An important fact to consider is that the risk of stroke changes according to the oestrogen composition of the combined contraceptive pill. A meta analysis demonstrates very clearly that as the dose of oestrogen reduces, the odds ratio of having a stroke declines and that with progesterone-only pills there is no increased risk of stroke (see table 2)[31]. Therefore, the evidence is very clear that the oestrogen dose correlates with the risk of stroke. The combined contraceptive pill is not a single entity because it depends on the composition. The progestogen component of the combined pill also has an effect on the risk of stroke but this is more variable and depends on type of progestogen rather than dose[32].
Table 2. Impact of oestrogen dose on estimated risk of ischaemic stroke – adapted from Xu et al[31]
| OCP formulations | No. of studies | OR (95%CI) |
|---|---|---|
| Estrogen dose | ||
| ≥50 ug | 9 | 3.28 (2.49–4.32) |
| <50 ug | 11 | 1.97 (1.61–2.41) |
| 30–40 ug | 5 | 1.75 (1.61–1.89) |
| 20 ug | 3 | 1.56 (1.36–1.79) |
| POPs | 4 | 0.99 (0.71–1.37) |
There is a paucity of data from low dose oestrogen contraceptives with only one very small study with 127 patients in a tertiary referral centre who have confirmed stroke and only 36 had migraine[33]. This paper suggested there is an odds ratio 1.5 of stroke for women with migraine on a combined contraceptive pill greater than 30 micrograms compared to those without migraine. However, the numbers in this study are too small.
The actual risk of stroke for a woman depends on multiple factors such as smoking and probably the most important factor is age. For a 15 to 19 year old woman the actual risk of stroke is 1.4 in 100,000[34].

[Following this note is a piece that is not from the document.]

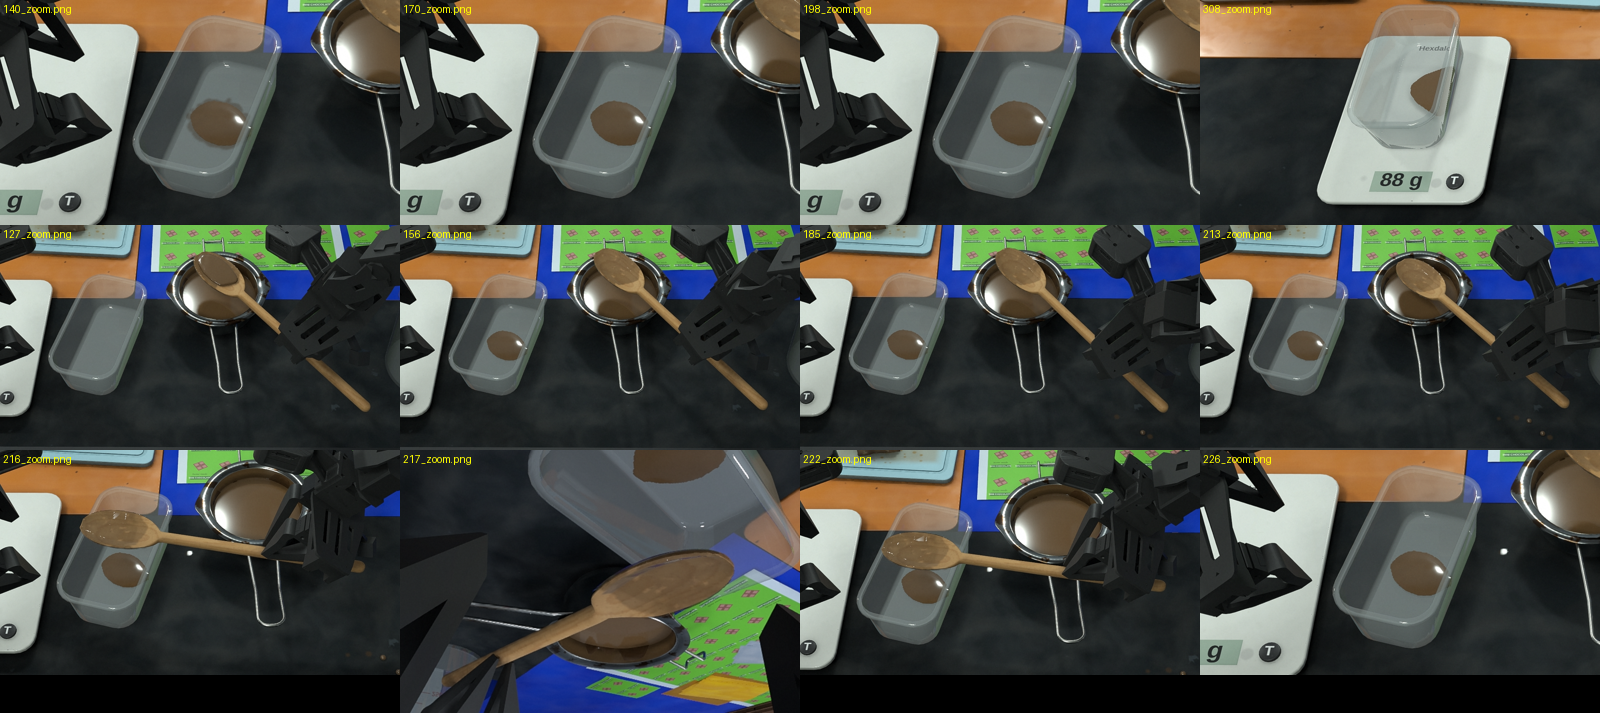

So the actual risks of starting a combined contraceptive for a 19 year old who has occasional migraine with aura is very different to the risk to a woman in her forties who may be a smoker with multiple episodes of migraine with aura.
What are the guidelines?
The American guidelines, CDC MEC (U.S. Medical Eligibility Criteria for Contraceptive Use, 2024 Contraception | CDC)[35] state that combined contraceptives are not recommended for migraine with aura and can be used in migraine without aura without risk factors. In the UK the guidance is similar from the Faculty of Sexual Health and Reproductive Healthcare (FSRH)[36]. The consensus guideline from European Headache Federation and European society of contraceptive and reproductive health also advises against the use of oestrogen containing contraceptives in migraine with aura and in women with migraine without aura without risk factors an oestrogen dose of less than 35 micrograms is recommended if combined contraceptives are to be used[37].
Conclusion
The current guidance does not take into account individual risk factors for women with migraine with aura. Further research is required to accurately assess the risk of stroke in migraineurs using current formulations of contraceptives with lower doses of oestrogen and to look at migraine with and without aura separately. This becomes an increasingly challenging prospect as, for the aforementioned reasons, there are less women with migraine with aura on combined contraceptives now. Until better data is available, the existing guidelines suggest avoiding oestrogen based contraceptives in women with migraine with aura.